La singularidad requiere trato específico

Mi opinión es favorable a la extensión de la inviolabilidad del Rey a todas las ramas del ordenamiento jurídico y, de modo muy especial, al Derecho de familia. Esta afirmación puede causar sorpresa, pero hemos de reparar en que la monarquía es una forma política que, reducida a su más sintética expresión, consiste precisamente en la adscripción de la jefatura del Estado a una familia, lo cual es una excepción exorbitante del principio democrático sólo aceptable si ha sido así dispuesto en una Constitución democrática. Esta singularidad requiere un tratamiento jurídico específico que afecta tanto al Derecho público como al privado.

En el ordenamiento español, ese trato se refleja, entre otros extremos, en que tiene un Registro Civil distinto y separado; en que el matrimonio de algunos de sus miembros puede ser expresamente prohibido por el Rey y las Cortes; en que el régimen sucesorio, en su versión actual, es diferente del civil por tener preferencia el varón sobre la mujer, y, en fin, en que la tutela del Rey se rige por la Constitución de forma también distinta a la tutela civil. En las monarquías parlamentarias actuales se mantienen las prerrogativas históricas de irresponsabilidad e inviolabilidad por exigencias de dicha forma política, que dejaría de ser monárquica en caso contrario. La primera consiste en la cobertura que se dispensa al rey por su participación en actos (expedir decretos, sancionar leyes...), que en realidad son actos del Gobierno o del Parlamento, siendo la intervención regia reglada y obligatoria. De ahí la técnica del refrendo que traslada la responsabilidad al presidente del Gobierno o a un ministro.

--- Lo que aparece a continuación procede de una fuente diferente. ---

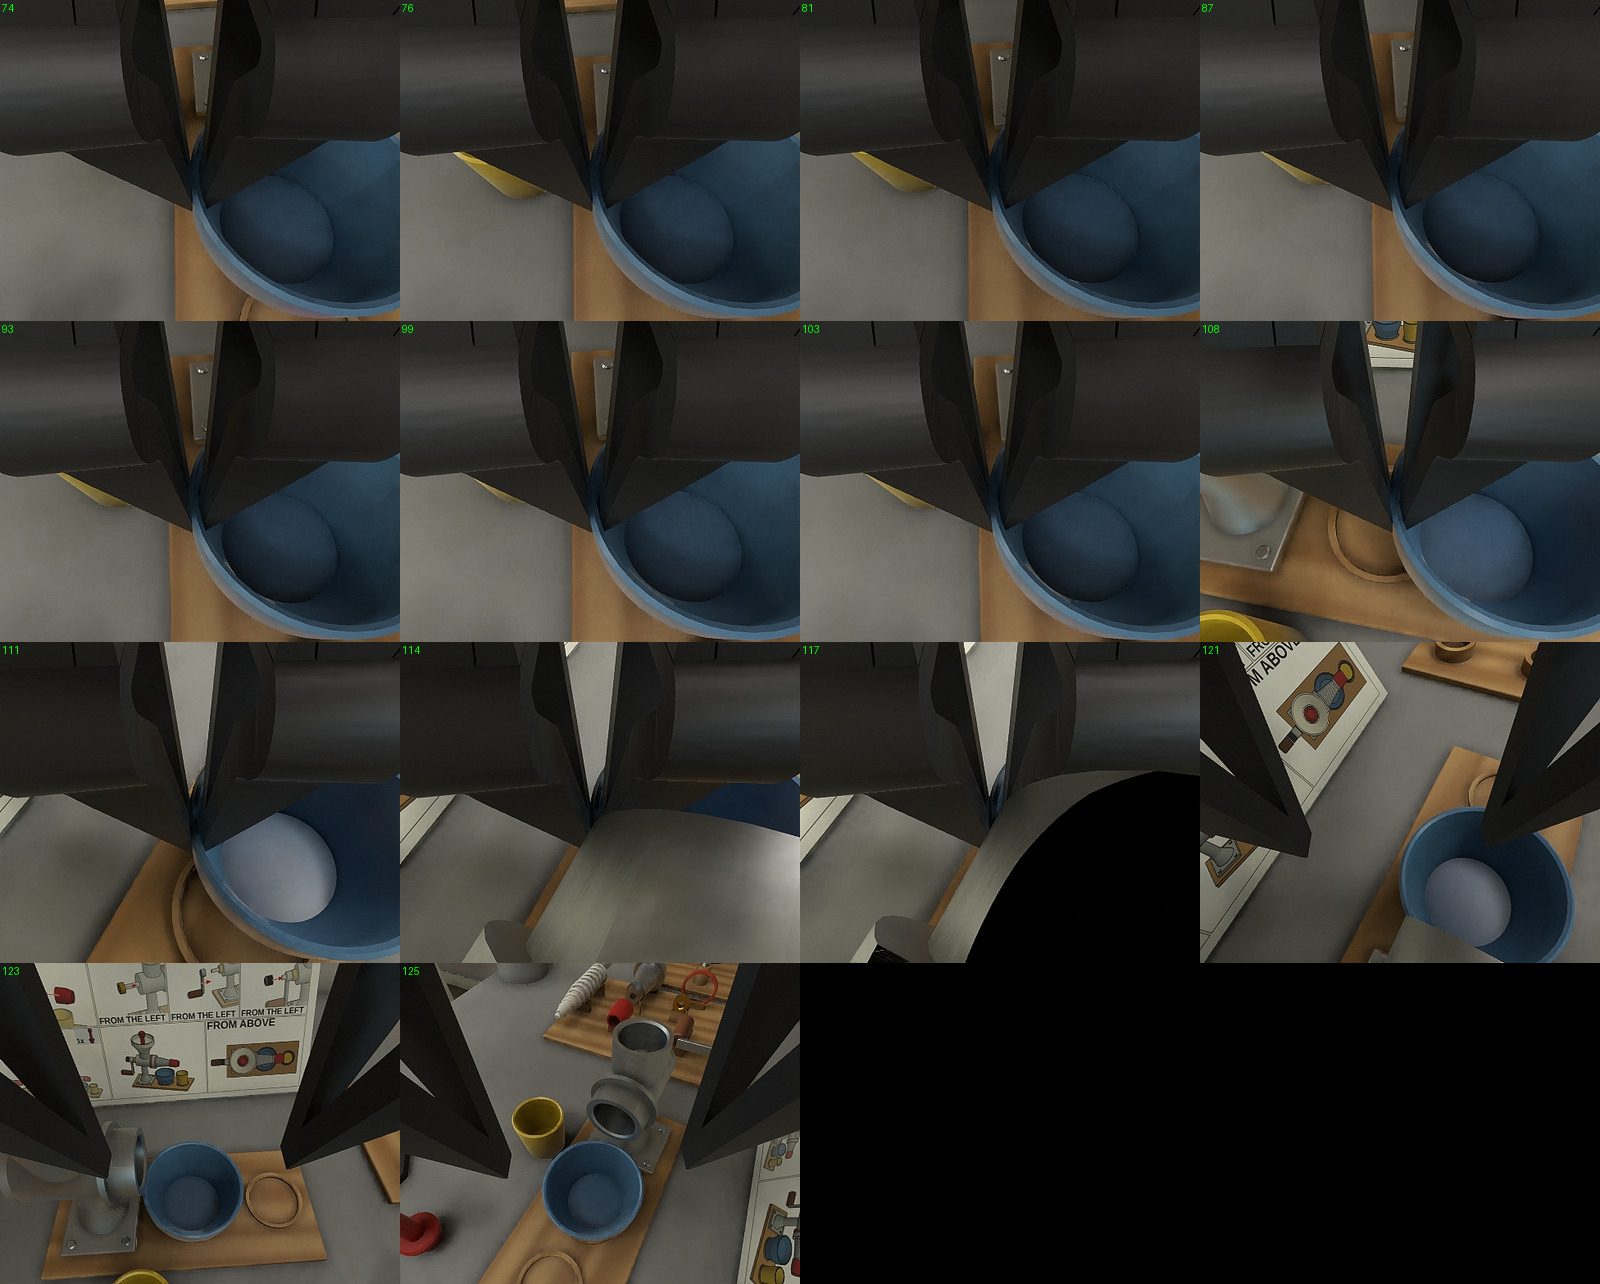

La inviolabilidad cubre el resto de las actuaciones regias no tanto porque lo requiera el decoro de la jefatura del Estado, que también, sino porque su titular no debe verse sometido a demandas de la más diversa especie y opaco objetivo. El Rey no puede ser residenciado ante un tribunal ni verse sometido a él. Al Rey no se le administra justicia, sino que, al contrario, la justicia se administra en su nombre (artículo 117.1 de la Constitución). Sólo así puede mantenerse la continuidad en la jefatura monárquica del Estado, que es una forma de mantener la unidad y permanencia de éste. Tal singularidad se hace mucho más incisiva en asuntos de Derecho de familia porque puede afectar a la sucesión en la Corona. Baste con imaginar que un supuesto hijo extramatrimonial del Rey, varón y de edad superior a la del Príncipe Felipe, lograra el reconocimiento judicial de su filiación. Como el artículo 39.2 CE (reforzado por el 14) dispone la igualdad de los hijos con independencia de su filiación y el 57.1 no exceptúa del régimen sucesorio este supuesto, dicha persona tendría derecho preferente a ser declarado heredero, a que las Cortes le tomen el juramento de la Constitución, a presidir la entrega de los Premios Príncipe de Asturias... hasta la semana siguiente, en que puede aparecer otro con igual fortuna y mejor derecho, y así sucesivamente. ¿Cree alguien que la sucesión en la jefatura del Estado y, por tanto, el propio Estado pueden estar a merced de tales eventualidades? Así que no sólo se debe añadir al artículo 57.1 que los sucesores (mejor, descendientes) han de ser «habidos en matrimonio e inscritos en el Registro de la Familia Real», sino también aplicar la inviolabilidad a cuantas demandas de paternidad regia pudieran presentarse. Similar excepción se produce con la adopción de hijos, práctica legítima y elogiable que, sin embargo y por iguales motivos, no tiene cabida en la Familia del Rey.

En plenas Cortes de Cádiz y ante la postura renuente de un sector de la Cámara, Argüelles se preguntó retóricamente: ¿Una revolución puede hacerse sin revolución? Traduzcámoslo a nuestro problema: ¿Puede instituirse una forma política excepcional sin introducir excepciones en el ordenamiento? Quien las crea insoportables hará bien en inscribirse en un partido republicano. Por lo demás, no nos engañemos: si un monarca lleva las cosas demasiado lejos, la solución nunca será jurídica, sino política; no vendrá de los tribunales, sino de la presión para que abdique o incluso algo más. Ahora bien, ¿no fue esa precisamente la solución republicana que se dio a Nixon por la comisión de varios delitos? En los casos extremos, menguan las diferencias.

Antonio Torres del Moral es catedrático de Derecho Constitucional de la UNED.